À l’ère moderne, le poison reste la méthode de choix pour les tueuses en série en raison de sa subtilité et de sa capacité à tromper les experts médico-légaux. Le poison est également très discret, ce qui permet aux tueurs de déplacer facilement leur contrebande d’un endroit à l’autre. Comme l’a mentionné Vronsky, le type de tueuse en série le plus courant est la veuve noire, 85 % des tueuses en série faisant l’affaire. Leurs victimes les plus fréquentes sont soit des maris, des amants, ou même leurs propres enfants, dans le but d’obtenir des richesses, des terres ou des titres par voie d’héritage. Lorsque l’objectif est la sûreté et la sécurité, les gens sont prêts à tout pour l’atteindre.
Cependant, Giulia Tofana ne correspond pas au profil d’un tueur en série ordinaire. D’une part, le poison n’était pas son seul produit. Elle fournissait une pléthore de marchandises et de services que les autres canaux ne pouvaient pas offrir. De plus, elle ne tuait pas directement les victimes, mais vendait le poison pour que d’autres puissent le faire. Après tout, la majorité de ses clients étaient, en fait, des femmes au foyer maltraitées de la classe ouvrière inférieure, et pour la plupart, elle s’adressait à des femmes malheureuses qui essayaient d’échapper à des relations abusives. En outre, comme le dit Mckennet, au XVIIe siècle, l’Italie offrait très peu de possibilités aux femmes. Outre le mariage, les options étaient le travail du sexe, le fait de devenir nonne ou servante. Dans le cadre de ces choix, le mariage était souvent contractuel et sans amour.
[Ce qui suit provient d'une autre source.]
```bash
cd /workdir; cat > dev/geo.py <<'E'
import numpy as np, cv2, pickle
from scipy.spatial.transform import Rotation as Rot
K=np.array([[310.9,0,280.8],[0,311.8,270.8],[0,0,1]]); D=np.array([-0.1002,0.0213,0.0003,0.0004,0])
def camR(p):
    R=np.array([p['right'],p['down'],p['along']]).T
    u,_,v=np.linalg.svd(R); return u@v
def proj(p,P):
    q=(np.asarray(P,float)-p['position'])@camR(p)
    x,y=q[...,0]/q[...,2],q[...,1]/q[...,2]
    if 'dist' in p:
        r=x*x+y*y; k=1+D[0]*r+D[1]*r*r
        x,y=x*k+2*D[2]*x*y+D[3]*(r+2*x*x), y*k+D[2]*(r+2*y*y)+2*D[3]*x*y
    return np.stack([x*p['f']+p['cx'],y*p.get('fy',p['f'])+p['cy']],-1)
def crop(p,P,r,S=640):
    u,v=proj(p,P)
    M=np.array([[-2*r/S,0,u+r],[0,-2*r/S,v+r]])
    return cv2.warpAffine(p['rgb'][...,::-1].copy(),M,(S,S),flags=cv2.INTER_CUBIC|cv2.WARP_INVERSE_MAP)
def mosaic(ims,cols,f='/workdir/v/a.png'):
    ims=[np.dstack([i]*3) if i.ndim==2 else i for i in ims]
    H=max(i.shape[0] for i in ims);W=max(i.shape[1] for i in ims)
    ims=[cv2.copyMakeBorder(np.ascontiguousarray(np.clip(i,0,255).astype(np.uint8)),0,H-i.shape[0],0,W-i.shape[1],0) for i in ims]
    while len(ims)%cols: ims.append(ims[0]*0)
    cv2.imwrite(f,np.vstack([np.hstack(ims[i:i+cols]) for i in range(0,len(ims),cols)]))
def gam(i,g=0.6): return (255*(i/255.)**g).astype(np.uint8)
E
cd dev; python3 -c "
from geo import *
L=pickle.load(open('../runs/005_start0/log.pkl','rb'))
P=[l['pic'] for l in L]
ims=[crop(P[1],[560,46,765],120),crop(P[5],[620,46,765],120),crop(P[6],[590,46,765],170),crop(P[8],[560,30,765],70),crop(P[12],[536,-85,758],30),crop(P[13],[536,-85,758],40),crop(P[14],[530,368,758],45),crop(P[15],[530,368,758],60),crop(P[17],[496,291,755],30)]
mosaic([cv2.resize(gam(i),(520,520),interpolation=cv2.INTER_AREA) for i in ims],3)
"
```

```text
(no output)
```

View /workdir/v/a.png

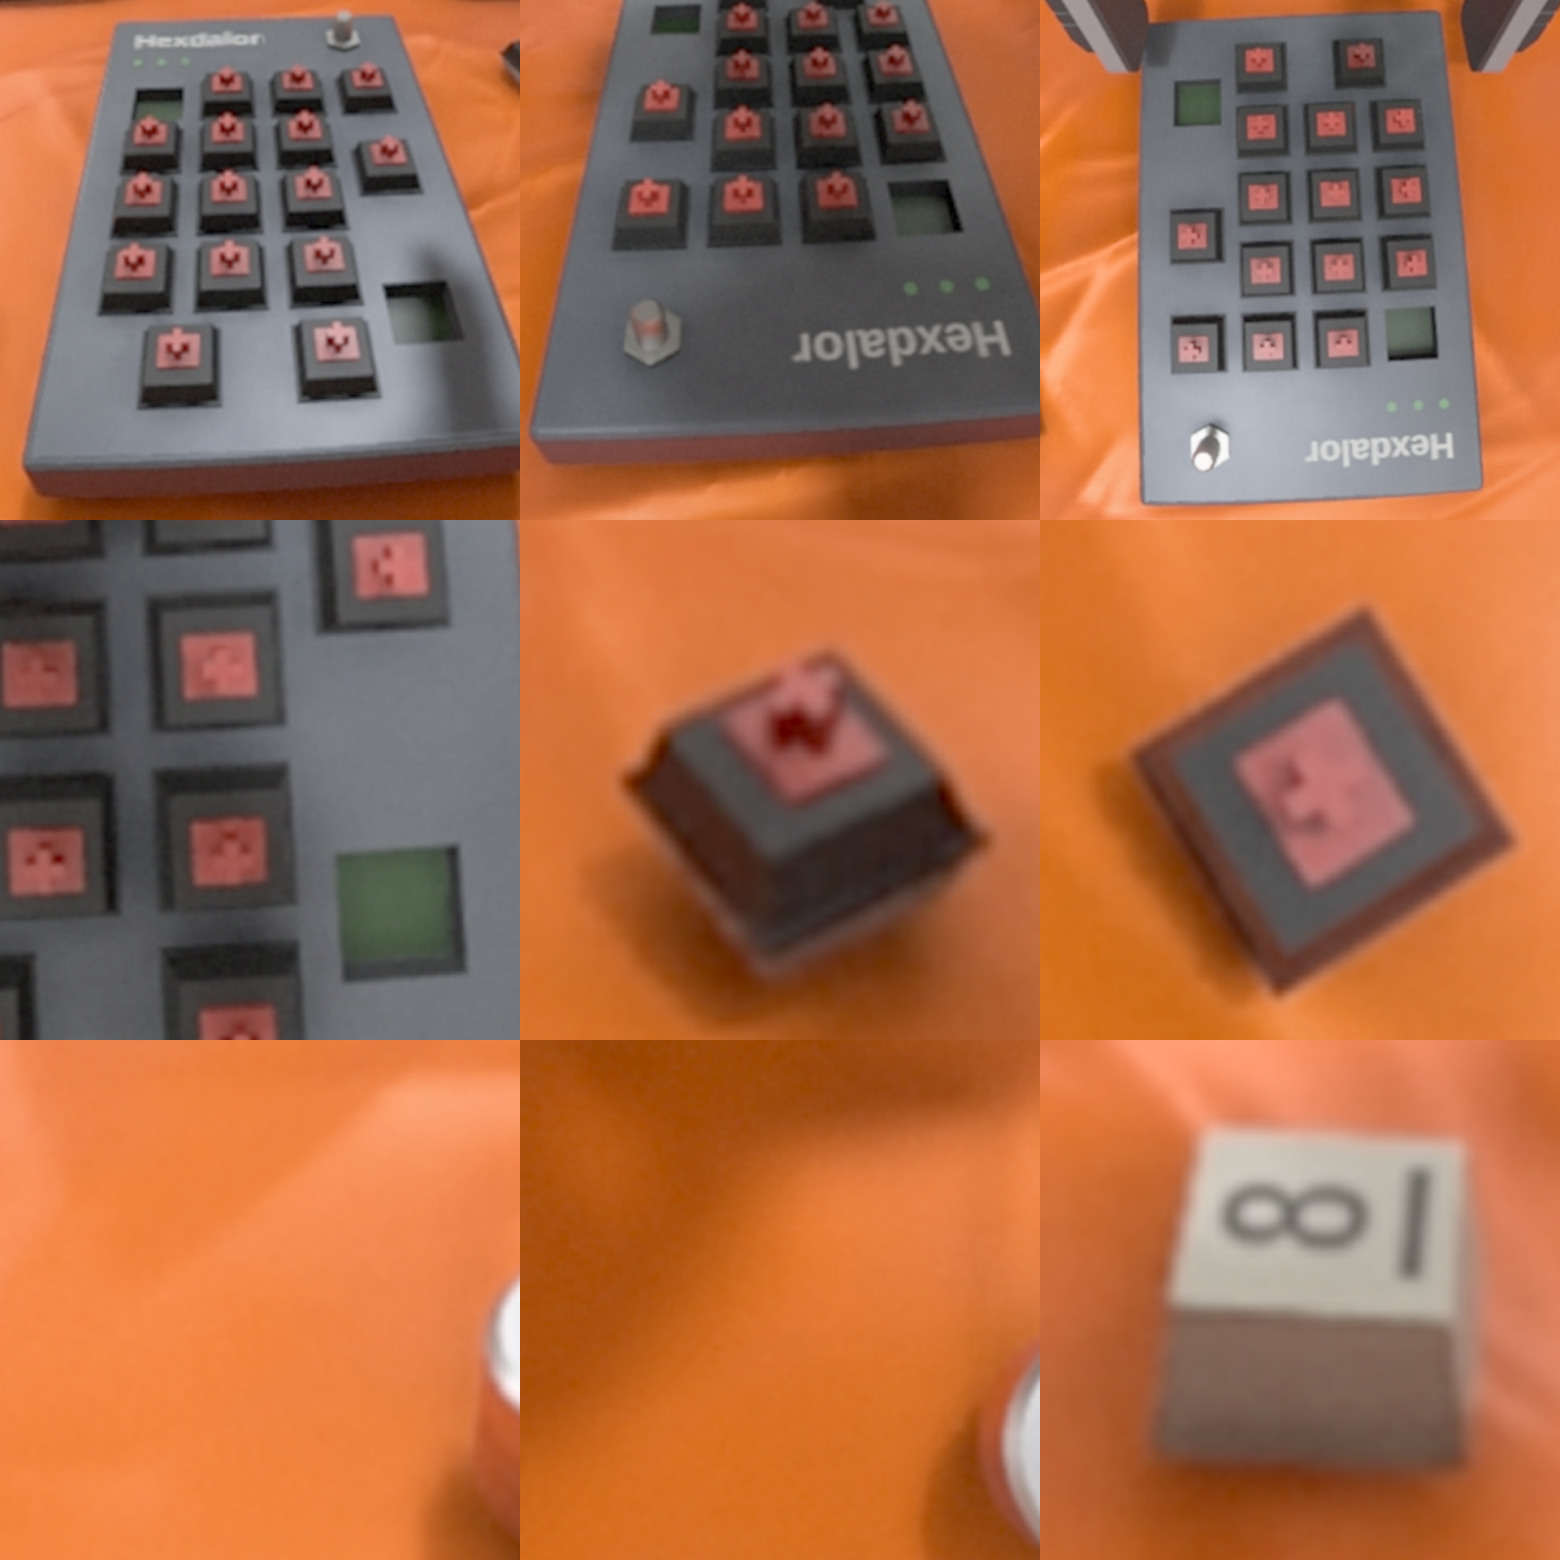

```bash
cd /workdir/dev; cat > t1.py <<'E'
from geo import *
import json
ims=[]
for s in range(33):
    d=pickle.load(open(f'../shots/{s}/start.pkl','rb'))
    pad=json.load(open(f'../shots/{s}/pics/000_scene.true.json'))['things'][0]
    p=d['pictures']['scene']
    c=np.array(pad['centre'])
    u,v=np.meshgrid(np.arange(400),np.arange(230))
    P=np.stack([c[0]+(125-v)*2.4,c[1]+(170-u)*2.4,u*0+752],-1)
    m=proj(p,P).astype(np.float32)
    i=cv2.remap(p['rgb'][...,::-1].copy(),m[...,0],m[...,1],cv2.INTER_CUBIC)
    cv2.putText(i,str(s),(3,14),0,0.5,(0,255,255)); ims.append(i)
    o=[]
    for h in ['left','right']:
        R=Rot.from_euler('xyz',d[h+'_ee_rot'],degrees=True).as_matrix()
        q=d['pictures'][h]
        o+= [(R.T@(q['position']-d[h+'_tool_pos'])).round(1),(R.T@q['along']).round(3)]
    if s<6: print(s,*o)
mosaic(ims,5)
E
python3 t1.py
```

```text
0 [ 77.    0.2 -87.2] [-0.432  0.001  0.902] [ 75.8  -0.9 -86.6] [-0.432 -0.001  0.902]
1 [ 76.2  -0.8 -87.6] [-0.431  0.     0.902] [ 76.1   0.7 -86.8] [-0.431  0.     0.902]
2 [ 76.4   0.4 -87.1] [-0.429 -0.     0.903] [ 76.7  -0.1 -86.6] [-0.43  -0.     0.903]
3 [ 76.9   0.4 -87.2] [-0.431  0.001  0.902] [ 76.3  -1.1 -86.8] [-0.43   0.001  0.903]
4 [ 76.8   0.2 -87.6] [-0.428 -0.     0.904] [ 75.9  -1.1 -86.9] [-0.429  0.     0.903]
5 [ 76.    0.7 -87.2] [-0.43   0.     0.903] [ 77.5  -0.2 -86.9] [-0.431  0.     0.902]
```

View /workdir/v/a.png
Tofana a fourni non seulement la fantaisie des arts sombres du 17ème siècle sous forme de bibelots et de charmes, mais aussi le fantasme de tuer son mari et de s’enfuir. Dans la plupart des cas, les femmes achetaient le poison comme une nouveauté à conserver avec leur parfum et leurs lotions, presque comme un moyen de cultiver le fantasme d’être un jour libérées de leur mari. Mais elles ne sont jamais allées jusqu’au bout de leur acte. Le fantasme reste toujours aussi séduisant, tout comme l’idée du grand et sombre étranger qui arrive pour vous emporter vers un avenir meilleur.
Image du haut : Giulia Tofana était au XVIIe siècle à la tête d’un cartel du poison responsable de plus de 600 morts grâce à sa marque de fabrique, le poison Aqua Tofana. Source : Domaine public
Par B.B. Wagner
Références
Dash, Mike. 2015. Aqua Tofana : Empoisonnement lent et meurtre de mari dans l’Italie du 17ème siècle. 6 avril. Disponible à l’adresse : https://mikedashhistory.com/2015/04/06/aqua-tofana-slow-poisoning-and-hu….
Dash, Mike. 2017. « Chapitre 6 – Aqua Tofana. » Dans Toxicology in the Middle Ages and Renaissance History of Toxicology and Environmental Health, par Philip Wexler, 63-69. Royaume-Uni : University of Cambridge Press.
Mkennett. 2020. Voici Giulia Tofana : L’empoisonneuse professionnelle du 17e siècle aurait tué 600 hommes. Le 1er juin. Disponible à l’adresse : https://allthatsinteresting.com/giulia-tofana.
Salomone, Marino S. 1881. L’acqua Tofana, Nuove Effemeridi Siciliane. Vol. 11.
Vronsky, Peter. 2004. Serial Killers. La méthode et la folie des monstres. Berkely.